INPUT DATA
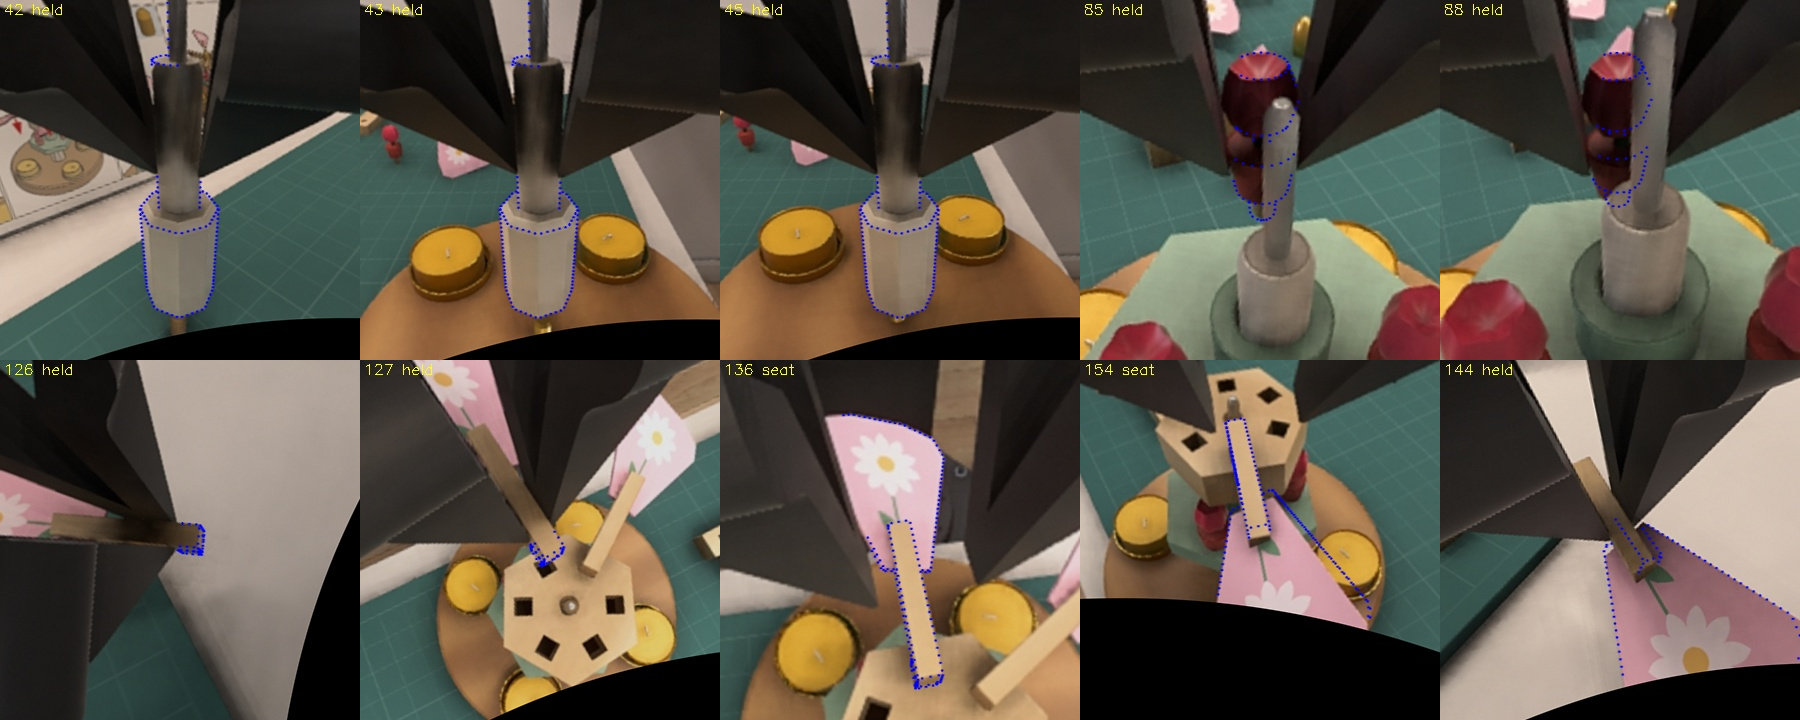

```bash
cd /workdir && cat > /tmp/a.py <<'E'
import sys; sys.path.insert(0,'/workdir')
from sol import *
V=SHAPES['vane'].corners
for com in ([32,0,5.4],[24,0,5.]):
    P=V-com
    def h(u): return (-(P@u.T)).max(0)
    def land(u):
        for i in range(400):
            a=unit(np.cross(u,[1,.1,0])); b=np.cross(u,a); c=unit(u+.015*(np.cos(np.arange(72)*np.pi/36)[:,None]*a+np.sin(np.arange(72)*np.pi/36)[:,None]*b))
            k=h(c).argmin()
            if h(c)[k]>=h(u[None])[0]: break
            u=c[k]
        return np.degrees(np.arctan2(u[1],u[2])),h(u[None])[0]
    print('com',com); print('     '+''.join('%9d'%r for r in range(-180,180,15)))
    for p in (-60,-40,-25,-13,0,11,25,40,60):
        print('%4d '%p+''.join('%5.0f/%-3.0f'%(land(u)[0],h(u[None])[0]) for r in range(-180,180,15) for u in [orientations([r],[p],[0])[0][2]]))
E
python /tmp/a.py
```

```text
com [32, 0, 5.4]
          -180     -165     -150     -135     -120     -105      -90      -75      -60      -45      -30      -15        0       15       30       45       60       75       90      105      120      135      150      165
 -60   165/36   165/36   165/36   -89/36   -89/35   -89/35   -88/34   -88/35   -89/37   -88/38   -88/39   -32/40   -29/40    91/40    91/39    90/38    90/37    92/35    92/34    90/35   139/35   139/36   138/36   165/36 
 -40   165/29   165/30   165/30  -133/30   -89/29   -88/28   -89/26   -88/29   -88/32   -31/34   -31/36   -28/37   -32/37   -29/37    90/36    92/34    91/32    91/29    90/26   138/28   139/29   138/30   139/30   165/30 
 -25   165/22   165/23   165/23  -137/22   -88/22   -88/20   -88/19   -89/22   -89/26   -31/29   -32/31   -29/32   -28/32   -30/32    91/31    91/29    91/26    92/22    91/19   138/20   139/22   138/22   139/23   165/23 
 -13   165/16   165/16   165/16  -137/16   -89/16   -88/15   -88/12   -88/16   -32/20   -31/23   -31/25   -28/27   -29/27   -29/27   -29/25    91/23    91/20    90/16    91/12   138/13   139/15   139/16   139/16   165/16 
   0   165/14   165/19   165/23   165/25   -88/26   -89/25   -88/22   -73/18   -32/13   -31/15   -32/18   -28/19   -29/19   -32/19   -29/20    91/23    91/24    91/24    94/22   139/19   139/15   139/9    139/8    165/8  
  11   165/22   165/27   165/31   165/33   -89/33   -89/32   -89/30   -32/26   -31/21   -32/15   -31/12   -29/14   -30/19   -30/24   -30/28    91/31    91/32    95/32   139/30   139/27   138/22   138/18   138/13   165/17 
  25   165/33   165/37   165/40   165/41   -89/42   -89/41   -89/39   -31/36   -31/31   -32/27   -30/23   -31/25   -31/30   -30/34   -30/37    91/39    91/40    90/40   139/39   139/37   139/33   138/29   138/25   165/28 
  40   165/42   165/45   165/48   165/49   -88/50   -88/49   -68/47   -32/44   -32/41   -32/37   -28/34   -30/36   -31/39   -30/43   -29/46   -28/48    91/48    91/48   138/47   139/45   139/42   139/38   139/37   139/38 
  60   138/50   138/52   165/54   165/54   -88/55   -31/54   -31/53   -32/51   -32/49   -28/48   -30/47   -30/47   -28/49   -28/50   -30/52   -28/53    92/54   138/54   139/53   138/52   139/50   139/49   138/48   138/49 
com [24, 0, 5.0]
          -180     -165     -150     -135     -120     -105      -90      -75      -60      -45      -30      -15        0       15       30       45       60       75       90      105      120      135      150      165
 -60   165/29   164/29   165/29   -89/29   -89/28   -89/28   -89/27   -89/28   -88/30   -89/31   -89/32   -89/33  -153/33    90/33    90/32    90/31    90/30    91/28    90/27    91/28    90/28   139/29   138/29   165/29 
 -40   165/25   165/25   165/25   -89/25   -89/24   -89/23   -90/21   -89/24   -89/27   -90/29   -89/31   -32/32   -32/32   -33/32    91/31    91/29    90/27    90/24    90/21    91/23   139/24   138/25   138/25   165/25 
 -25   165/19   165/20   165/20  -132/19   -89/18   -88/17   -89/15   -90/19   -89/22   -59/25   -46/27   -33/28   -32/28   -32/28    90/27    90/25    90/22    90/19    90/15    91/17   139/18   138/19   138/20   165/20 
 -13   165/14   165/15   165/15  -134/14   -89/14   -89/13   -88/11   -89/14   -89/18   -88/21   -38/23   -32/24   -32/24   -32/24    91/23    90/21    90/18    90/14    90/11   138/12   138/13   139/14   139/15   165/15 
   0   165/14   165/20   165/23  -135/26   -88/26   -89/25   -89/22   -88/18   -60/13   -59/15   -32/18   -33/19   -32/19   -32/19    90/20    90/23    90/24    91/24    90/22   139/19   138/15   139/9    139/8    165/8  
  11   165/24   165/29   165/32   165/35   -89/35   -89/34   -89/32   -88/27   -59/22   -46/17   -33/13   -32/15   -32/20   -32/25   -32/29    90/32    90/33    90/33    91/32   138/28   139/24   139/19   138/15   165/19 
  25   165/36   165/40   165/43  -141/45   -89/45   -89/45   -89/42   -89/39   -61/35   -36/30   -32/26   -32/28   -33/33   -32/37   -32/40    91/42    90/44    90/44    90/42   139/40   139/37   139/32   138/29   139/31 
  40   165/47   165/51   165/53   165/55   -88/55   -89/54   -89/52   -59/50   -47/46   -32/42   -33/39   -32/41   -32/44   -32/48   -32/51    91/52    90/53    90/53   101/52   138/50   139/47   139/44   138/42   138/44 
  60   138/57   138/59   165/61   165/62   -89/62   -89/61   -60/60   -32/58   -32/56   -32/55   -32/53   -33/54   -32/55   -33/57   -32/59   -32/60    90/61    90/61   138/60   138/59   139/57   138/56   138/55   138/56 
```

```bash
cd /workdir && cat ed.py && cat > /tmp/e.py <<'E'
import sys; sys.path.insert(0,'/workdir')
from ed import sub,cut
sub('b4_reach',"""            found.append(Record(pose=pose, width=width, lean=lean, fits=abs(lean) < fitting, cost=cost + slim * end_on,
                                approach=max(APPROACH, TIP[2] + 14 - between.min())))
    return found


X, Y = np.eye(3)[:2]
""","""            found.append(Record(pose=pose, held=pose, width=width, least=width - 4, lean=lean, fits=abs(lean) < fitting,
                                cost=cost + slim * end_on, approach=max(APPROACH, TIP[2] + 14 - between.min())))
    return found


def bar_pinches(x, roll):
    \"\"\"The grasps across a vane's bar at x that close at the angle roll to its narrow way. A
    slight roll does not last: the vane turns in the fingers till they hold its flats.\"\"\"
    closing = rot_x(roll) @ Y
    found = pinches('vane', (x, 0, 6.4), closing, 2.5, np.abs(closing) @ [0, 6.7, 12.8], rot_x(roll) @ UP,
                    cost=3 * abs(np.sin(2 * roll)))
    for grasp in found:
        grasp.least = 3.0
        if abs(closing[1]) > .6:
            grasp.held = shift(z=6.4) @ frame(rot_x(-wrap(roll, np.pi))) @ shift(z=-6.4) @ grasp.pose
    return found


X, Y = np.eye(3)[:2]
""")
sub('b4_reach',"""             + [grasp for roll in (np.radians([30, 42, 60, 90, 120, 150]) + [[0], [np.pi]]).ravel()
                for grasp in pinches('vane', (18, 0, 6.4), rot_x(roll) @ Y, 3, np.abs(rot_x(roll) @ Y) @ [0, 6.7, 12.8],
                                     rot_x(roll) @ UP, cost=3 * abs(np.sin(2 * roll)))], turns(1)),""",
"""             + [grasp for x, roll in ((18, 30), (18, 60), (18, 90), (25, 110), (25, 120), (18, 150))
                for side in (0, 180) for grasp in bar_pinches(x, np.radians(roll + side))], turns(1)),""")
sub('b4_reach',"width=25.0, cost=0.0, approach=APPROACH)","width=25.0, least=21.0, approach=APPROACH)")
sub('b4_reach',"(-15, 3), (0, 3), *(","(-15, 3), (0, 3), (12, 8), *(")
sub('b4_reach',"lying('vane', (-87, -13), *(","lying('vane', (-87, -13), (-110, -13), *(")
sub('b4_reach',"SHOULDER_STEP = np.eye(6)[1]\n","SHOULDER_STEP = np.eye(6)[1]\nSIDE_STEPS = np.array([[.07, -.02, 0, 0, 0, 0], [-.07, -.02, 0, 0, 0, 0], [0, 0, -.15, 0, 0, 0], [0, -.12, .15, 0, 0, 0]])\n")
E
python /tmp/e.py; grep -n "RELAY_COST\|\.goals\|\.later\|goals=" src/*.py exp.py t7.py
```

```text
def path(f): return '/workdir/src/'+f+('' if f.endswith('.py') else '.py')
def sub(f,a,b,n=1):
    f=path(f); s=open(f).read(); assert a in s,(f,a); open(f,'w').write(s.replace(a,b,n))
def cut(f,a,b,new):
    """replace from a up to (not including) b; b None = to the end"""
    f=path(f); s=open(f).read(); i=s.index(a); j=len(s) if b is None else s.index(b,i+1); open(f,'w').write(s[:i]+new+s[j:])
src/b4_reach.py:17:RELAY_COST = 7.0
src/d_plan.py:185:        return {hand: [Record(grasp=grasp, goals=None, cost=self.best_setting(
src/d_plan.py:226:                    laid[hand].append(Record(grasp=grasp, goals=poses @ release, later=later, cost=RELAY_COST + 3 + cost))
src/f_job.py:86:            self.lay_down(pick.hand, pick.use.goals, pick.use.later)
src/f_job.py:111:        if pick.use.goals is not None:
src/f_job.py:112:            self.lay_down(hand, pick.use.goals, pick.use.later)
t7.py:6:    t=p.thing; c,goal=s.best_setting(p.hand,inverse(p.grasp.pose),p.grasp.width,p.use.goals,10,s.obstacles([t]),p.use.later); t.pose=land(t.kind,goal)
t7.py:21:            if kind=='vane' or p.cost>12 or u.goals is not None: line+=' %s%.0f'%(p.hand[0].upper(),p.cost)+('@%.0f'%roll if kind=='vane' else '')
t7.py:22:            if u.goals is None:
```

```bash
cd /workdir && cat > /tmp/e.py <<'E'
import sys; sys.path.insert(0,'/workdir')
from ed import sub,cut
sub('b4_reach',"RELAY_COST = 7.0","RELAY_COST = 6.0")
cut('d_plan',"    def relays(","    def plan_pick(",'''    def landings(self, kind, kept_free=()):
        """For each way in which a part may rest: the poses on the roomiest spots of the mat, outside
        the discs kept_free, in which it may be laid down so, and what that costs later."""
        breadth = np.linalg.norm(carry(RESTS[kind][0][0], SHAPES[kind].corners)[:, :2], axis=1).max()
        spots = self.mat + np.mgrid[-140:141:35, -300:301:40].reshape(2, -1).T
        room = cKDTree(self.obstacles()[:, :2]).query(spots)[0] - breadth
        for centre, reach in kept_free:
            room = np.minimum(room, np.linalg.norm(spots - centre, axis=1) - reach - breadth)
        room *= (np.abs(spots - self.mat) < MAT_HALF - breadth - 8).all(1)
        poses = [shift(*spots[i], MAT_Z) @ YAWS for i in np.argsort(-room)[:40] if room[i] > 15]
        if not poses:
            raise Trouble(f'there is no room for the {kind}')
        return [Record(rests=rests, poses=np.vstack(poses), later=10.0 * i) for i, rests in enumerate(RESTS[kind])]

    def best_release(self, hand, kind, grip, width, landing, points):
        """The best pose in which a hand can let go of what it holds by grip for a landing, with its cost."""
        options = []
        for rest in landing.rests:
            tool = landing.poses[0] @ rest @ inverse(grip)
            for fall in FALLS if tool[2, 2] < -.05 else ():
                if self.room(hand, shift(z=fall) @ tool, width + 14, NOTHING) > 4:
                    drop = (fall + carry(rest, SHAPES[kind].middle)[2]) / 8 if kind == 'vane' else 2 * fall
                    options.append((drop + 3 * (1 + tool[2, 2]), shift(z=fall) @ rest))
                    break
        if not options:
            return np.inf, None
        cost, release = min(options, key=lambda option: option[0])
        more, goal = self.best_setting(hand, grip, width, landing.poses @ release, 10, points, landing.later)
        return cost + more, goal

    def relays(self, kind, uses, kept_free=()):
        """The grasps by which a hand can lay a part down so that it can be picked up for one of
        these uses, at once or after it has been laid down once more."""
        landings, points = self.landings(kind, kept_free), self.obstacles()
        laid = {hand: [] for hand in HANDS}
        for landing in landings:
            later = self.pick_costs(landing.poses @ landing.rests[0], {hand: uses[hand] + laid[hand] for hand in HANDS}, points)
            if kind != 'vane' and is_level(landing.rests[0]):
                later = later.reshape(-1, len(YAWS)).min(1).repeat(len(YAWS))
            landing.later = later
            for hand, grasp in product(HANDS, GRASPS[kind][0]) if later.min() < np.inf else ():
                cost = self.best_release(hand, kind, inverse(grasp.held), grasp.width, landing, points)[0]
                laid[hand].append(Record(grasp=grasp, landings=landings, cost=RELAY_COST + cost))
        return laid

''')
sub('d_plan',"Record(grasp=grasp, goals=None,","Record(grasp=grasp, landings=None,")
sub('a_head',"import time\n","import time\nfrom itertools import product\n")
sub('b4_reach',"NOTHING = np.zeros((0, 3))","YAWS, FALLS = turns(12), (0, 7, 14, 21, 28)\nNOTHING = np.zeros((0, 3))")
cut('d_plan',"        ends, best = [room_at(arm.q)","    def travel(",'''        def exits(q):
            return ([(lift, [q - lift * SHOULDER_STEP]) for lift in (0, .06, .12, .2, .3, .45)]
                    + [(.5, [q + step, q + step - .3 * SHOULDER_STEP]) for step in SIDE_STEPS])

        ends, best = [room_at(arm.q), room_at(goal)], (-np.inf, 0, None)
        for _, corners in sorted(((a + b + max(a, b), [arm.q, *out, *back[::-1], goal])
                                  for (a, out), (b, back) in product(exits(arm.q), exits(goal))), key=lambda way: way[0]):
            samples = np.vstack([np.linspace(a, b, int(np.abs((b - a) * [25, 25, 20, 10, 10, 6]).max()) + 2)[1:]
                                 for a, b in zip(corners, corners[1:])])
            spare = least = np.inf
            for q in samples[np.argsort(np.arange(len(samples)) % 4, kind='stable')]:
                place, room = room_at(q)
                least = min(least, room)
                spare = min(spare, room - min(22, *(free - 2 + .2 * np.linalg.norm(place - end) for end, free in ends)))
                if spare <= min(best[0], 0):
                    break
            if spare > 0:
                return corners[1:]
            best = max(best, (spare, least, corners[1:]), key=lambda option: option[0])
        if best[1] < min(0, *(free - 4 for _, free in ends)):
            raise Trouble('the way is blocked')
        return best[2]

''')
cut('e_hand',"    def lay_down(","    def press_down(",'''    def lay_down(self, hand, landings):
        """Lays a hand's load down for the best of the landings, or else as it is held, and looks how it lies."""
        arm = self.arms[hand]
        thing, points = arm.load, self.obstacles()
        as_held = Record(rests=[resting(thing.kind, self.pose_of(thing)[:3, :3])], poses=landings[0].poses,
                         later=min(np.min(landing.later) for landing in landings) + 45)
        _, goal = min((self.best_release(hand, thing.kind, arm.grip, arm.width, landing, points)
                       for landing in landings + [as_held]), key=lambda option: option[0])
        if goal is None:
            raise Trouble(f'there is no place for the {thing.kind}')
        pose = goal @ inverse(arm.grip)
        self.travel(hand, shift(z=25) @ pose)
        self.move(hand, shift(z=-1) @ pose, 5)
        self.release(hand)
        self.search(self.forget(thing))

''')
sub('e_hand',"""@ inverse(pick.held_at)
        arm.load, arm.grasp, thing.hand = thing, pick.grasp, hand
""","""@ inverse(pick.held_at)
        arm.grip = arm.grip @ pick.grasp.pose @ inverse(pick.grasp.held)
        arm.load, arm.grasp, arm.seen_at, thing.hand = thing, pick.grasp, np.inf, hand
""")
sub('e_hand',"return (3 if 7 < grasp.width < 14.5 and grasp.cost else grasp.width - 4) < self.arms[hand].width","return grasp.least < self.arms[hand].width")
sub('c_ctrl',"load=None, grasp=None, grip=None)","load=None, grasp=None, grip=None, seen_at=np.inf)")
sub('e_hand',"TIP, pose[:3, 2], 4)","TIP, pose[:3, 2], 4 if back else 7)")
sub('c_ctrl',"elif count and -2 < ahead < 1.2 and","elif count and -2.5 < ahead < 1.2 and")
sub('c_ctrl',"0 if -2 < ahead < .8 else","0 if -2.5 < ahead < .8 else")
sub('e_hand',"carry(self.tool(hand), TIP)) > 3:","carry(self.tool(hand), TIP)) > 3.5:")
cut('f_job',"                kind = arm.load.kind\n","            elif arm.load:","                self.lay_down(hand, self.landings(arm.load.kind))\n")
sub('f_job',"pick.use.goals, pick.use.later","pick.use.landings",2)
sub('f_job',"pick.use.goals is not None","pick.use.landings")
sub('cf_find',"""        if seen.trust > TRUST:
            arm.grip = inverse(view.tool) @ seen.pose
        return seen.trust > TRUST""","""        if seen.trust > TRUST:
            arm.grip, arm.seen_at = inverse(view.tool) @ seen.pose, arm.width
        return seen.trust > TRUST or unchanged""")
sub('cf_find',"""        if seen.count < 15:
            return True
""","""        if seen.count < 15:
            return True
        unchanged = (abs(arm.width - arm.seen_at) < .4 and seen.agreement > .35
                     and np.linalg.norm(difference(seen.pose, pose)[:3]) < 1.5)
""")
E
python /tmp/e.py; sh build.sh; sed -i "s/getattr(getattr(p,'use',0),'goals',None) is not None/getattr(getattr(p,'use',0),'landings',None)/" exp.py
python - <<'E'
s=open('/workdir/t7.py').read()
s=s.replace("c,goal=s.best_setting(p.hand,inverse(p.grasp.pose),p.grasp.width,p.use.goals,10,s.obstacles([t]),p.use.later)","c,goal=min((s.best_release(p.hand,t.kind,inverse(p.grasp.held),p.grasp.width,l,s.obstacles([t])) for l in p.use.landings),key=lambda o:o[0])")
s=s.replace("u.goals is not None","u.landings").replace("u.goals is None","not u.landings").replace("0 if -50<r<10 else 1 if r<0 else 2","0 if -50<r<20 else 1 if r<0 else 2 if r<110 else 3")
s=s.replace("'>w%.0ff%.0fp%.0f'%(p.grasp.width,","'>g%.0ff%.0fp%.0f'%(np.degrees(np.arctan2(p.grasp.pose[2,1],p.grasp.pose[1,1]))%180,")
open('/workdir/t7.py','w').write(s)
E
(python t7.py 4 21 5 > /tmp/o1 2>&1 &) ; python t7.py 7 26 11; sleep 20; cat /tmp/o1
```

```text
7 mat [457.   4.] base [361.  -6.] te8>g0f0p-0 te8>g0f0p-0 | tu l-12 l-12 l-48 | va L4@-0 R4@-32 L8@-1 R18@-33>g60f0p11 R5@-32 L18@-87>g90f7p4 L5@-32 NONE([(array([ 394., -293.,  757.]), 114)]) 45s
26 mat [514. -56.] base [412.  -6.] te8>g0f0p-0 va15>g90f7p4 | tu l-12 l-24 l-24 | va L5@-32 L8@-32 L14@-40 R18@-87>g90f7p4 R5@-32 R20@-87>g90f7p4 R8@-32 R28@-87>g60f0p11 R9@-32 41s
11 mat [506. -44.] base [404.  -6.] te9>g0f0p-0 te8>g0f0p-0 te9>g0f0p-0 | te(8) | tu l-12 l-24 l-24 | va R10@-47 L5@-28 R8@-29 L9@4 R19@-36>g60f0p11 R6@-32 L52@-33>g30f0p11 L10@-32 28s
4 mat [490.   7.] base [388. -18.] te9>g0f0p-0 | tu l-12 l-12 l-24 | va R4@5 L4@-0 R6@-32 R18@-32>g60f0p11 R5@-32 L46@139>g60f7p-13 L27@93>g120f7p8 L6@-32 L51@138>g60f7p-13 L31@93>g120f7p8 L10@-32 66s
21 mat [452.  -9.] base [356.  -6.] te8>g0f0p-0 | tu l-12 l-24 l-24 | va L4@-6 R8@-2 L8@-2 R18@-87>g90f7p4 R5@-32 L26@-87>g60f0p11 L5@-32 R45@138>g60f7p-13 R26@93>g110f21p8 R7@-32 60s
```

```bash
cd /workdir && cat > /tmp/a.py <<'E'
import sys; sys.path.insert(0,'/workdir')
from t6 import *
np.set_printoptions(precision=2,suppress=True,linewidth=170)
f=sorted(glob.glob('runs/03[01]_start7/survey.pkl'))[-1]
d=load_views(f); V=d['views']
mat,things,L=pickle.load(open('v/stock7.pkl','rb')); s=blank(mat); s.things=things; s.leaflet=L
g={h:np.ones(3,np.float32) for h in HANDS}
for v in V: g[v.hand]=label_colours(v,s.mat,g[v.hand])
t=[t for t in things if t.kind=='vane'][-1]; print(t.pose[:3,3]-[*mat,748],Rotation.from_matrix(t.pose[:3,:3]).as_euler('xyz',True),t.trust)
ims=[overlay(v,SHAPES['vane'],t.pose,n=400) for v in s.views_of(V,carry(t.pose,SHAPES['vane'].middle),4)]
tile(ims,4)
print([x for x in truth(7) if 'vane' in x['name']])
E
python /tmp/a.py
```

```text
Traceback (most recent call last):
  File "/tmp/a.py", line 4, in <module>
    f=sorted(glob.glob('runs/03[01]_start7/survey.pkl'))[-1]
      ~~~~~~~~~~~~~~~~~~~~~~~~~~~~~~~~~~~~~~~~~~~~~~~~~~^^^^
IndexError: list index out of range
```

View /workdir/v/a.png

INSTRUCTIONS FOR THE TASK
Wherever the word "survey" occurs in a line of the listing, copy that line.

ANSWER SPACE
f=sorted(glob.glob('runs/03[01]_start7/survey.pkl'))[-1]
    f=sorted(glob.glob('runs/03[01]_start7/survey.pkl'))[-1]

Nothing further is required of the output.